The physical campus is situated in a restored industrial building near key São Paulo boroughs and references urban revitalization projects comparable to Faria Lima, Avenida Paulista, Vila Olímpia, Pinheiros, Moema, and Itaim Bibi. Facilities include coworking spaces, meeting rooms, auditoriums, prototyping labs, and event venues used by startups and partners like Microsoft for Startups, AWS Activate, Google for Startups, SAP.iO, Visa Everywhere Initiative, and Mastercard Start Path. The design incorporates flexible workstations influenced by models from WeWork, Rocket Internet, Station F, Level39, Techstars, and Y Combinator. Technical infrastructure supports cloud platforms such as Amazon Web Services, Google Cloud Platform, and Microsoft Azure, and enables hardware prototyping with partners similar to Arduino, Raspberry Pi, and Intel IoT initiatives.
Cubo Itaú runs programs for incubation, acceleration, corporate innovation, and talent development, engaging stakeholders like Endeavor, Startup Grind, Founders Institute, 500 Startups, Plug and Play Tech Center, and MassChallenge. Services include mentorship sourced from networks including LinkedIn, Deloitte Digital, McKinsey & Company, Boston Consulting Group, Accenture, Bain & Company, KPMG, PwC, and EY. It hosts investor demo days attended by Angels and firms such as Valor Capital Group, Canary, DOMO Invest, Vinci Partners, and family offices related to Joesley Batista-era conglomerates and legacy groups. Programs target sectors tied to FinTech, HealthTech, AgriTech, EduTech, LegalTech, PropTech, and MobilityTech with connections to regulatory and standards bodies such as ANVISA, Banco Central do Brasil, and ANATEL.

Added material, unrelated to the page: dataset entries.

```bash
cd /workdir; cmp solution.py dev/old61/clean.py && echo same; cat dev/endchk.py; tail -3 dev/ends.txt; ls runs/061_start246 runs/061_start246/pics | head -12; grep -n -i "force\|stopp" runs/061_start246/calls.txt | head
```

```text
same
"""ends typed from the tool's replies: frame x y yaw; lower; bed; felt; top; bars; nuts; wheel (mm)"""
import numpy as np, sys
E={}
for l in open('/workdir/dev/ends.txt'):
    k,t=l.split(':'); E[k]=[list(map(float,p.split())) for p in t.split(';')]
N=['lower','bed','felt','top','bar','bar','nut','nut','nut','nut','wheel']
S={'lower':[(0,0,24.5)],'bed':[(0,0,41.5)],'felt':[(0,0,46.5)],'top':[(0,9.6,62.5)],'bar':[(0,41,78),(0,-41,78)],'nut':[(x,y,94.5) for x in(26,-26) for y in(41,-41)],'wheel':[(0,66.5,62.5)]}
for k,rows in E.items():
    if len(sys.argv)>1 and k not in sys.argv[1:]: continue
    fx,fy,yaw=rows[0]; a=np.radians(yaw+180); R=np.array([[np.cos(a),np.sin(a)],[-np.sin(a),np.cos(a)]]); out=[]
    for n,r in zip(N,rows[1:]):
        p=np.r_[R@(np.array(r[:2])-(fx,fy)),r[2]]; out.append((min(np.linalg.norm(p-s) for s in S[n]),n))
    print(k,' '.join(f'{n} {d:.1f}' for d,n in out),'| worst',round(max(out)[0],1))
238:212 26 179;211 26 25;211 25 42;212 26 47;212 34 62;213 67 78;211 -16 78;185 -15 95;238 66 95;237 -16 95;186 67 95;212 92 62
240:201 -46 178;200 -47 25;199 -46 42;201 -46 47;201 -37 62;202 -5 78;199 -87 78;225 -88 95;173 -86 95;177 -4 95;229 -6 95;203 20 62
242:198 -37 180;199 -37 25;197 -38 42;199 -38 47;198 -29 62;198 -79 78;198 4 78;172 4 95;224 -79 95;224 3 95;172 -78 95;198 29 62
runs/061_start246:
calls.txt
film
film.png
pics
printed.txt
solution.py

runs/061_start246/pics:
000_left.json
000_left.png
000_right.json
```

Funding has come from corporate backers, strategic partners, and investor syndicates including backing mechanisms akin to Itaú Unibanco’s innovation arm and collaborations with funds like BR Startups Fund, FIP, BNDESPar, and institutional investors such as BlackRock and Vanguard. Partnerships extend to international programs from British Council, German Agency for International Cooperation, USAID, World Bank Group, Inter-American Development Bank, and philanthropic foundations such as Ford Foundation and Gates Foundation for specific social-innovation tracks. Collaborative corporate pilots have involved Itaú Unibanco, Bradesco, Natura &Co, Ambev, TIM Brasil, Oi (telecommunications), Claro Brasil, Telefonica Brasil, and logistics partners like Correios and Mercado Libre Logistics.
Cubo Itaú has been credited with helping scale startups that later interacted with platforms and companies such as Nubank, iFood, Loggi, QuintoAndar, Rappi, and StoneCo, and has been covered by media outlets including Folha de S.Paulo, O Globo, Valor Econômico, Exame (magazine), Reuters, Bloomberg, The Wall Street Journal, and Financial Times. Analysts from McKinsey & Company and BCG have cited hubs like Cubo Itaú in studies on Latin American innovation. Critics and commentators from Folha de S.Paulo editorial pages and independent researchers at FGV have debated corporate influence on startup autonomy and urban redevelopment trends similar to controversies around gentrification in neighborhoods like Vila Madalena. Overall, Cubo Itaú is viewed as a central node within Brazil’s startup ecosystem, connecting institutional capital, technical expertise, and market access.